Луков оказался непоседой. Бухнулся в продавленное кресло. Смутился. Вскочил на ноги.

Он еще не сказал ни одного слова, но характер мальчишки был ясен. Он пристально следил за директором, будто бы ждал для себя какого-то важного приказа.

Второй мальчик пришел несколько позже — это был антипод Лукова: высокий, стройный, с голубыми глазами и длинными черными ресницами. Взгляд прямой, неподвижный, холодный, пожалуй. Улыбка сдержанная. Щукин будто бы боялся себя распустить, кривил уголок рта.

Леонид Павлович взглянул на часы, спросил:

— Я вам, надеюсь, не нужен? Ребята смышленые. Все сами расскажут.

Я подождал, когда за ним закроется дверь.

— Вы познакомились с Леонидом Павловичем в пионерском лагере?
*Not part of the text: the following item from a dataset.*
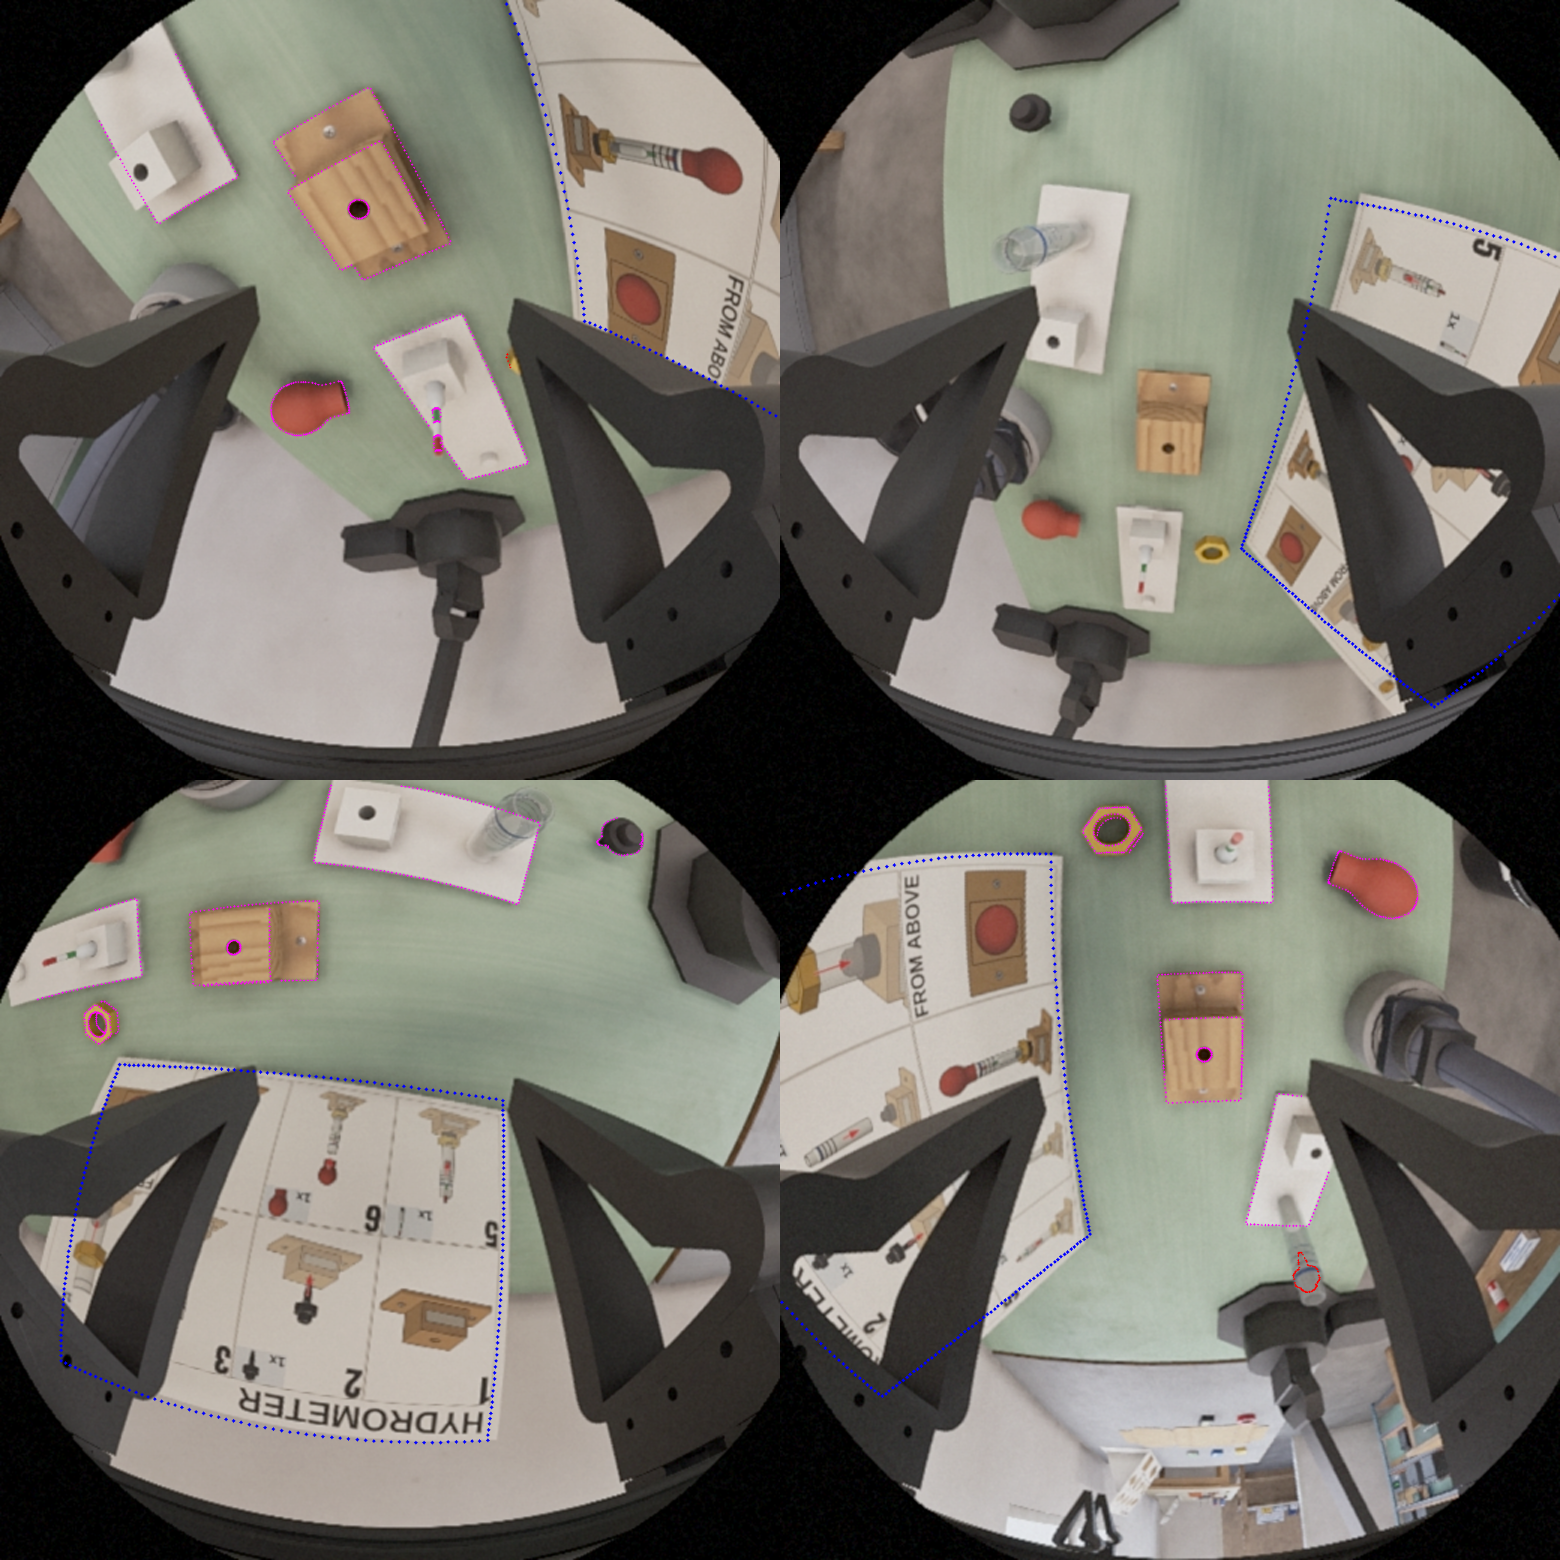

Луков хотел ответить, но не решался. Видно, между ними еще существовала уличная негласная субординация.

— Да, — сказал Щукин.

Дверь приоткрылась, и Прохоренко заглянул в кабинет.

— Юра, — обратился он, — я забыл предупредить: Виктор Михайлович — мой друг, будьте с ним откровенны.

Он исчез.

— Можно, я? — Луков поднял руку.

Я рассмеялся от его непосредственности.

— Конечно.

— Мы с ним в милиции познакомились.

— И он вам сразу понравился?

Оба прыснули.

— Очень! Юрка тогда сказал: «Мы у этого хмыря машину разуем. Пусть кузов на плечах носит, полезно для здоровья».

— И разули?

— Нет, — улыбнулся Щукин. — Скорее, он нас разул.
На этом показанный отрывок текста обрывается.